12 mois d’épines et de roses – Anna Spencer

« Chapitre 1 : Allen & Co

J’avais tort. Une fois encore. Tort de ne pas tenir ma résolution de quitter le cabinet plus tôt. Il était plus de vingt-deux heures, l’heure de déchausser mes lunettes et mettre un terme à cette folle journée. Mon rituel était le même chaque soir avant de quitter le célèbre cabinet londonien Allen & Co, spécialisé en droit des affaires. Multinationale fondée en 1930, Allen & Co était l’un des cinq cabinets d’avocats considérés comme les cabinets les plus prestigieux de Londres et d’Europe.

Ma journée harassante avait laissé des marques. Un mal de tête. J’éteignais donc mes écrans, mes deux élégantes lampes blanches. Je m’étirais longuement. Je déposais délicatement ma robe d’avocate sur le cintre. Je délaissais enfin mes talons pour le confort de mes baskets en toile. Mon mètre quatre-vingt suffisait à me faire remarquer.

Ce soir-là, je n’avais aucunement envie de consulter mon téléphone portable. Je savais que j’allais recevoir des dizaines de notifications, sms d’anniversaire et emails. Je soufflais bel et bien mes vingt-huit printemps. J’avais pris soin de ne le rappeler à personne. J’exécrais de voir le temps filer. Je me levais alors du bureau pour me diriger vers les toilettes rincer mon mug isotherme acheté à New York une semaine auparavant.

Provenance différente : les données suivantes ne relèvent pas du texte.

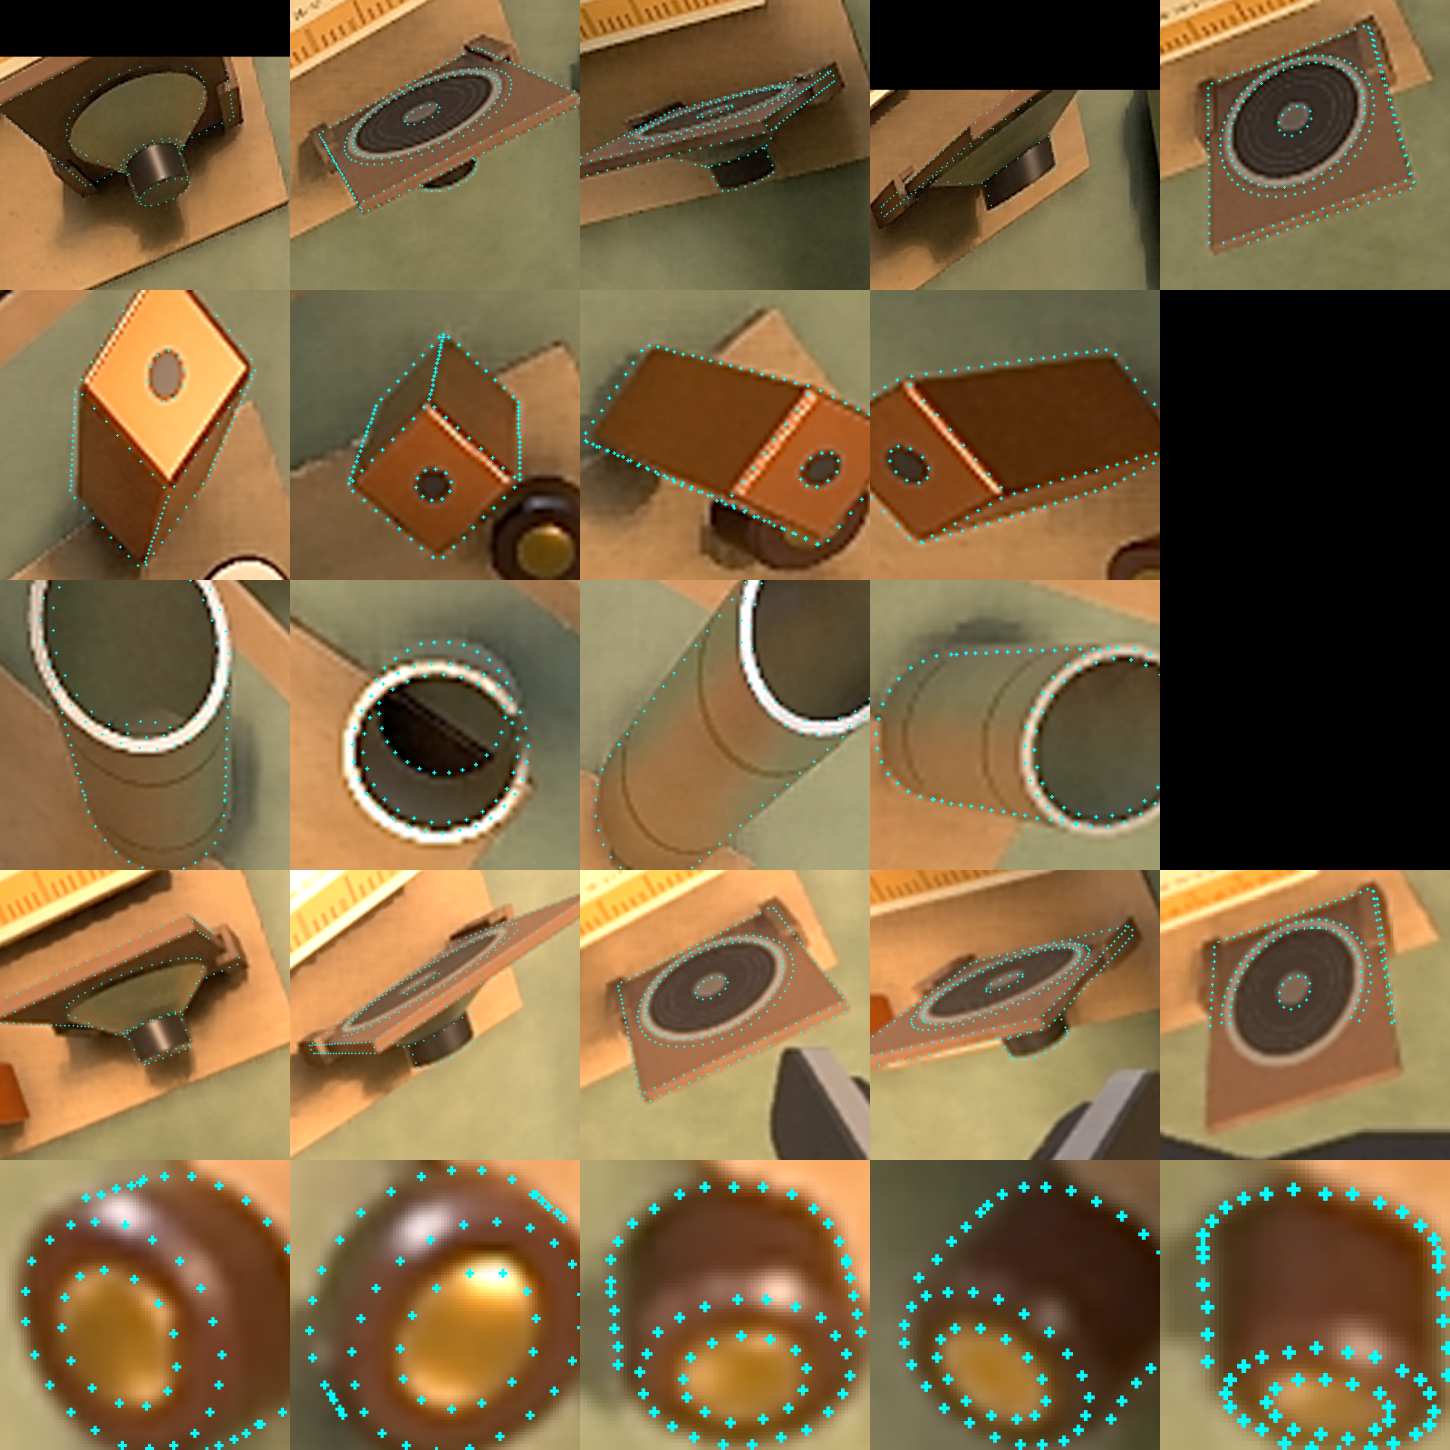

Contrairement à l’accoutumée, l’étage était relativement paisible. Alors qu’habituellement à cette heure-ci étaient habituellement présents Jack mon mentor, et Barett Johnson le célibataire trentenaire qui en pinçait pour moi.
J’en profitai pour aller vérifier que la salle vitrée était en état d’accueillir trois dignitaires du Moyen-Orient demain, pour la signature d’un contrat. Jack m’avait bien précisé dans la matinée qu’il comptait sur ma présence.

Au-delà de mon expertise juridique en matière notamment de droit de la concurrence, et de droit de la propriété intellectuelle, il misait sur moi en tant qu’atout charme disait-il. J’abhorrais au plus haut point ne faire office que de plante. Parce-que cela me ramenait à ma seule apparence. Paul, mon assistant s’était accordé un jour de congés. Le seul depuis au moins plus de six mois. Paul était d’une nature réservée, et passionnée. Grand blond, mince, il adorait souligner sa taille fine en portant des jeans slims. Ses deux bracelets en cuir, et cloutés ne le quittaient pas. A s’y méprendre, on pouvait aisément estimer qu’il travaillait dans la mode.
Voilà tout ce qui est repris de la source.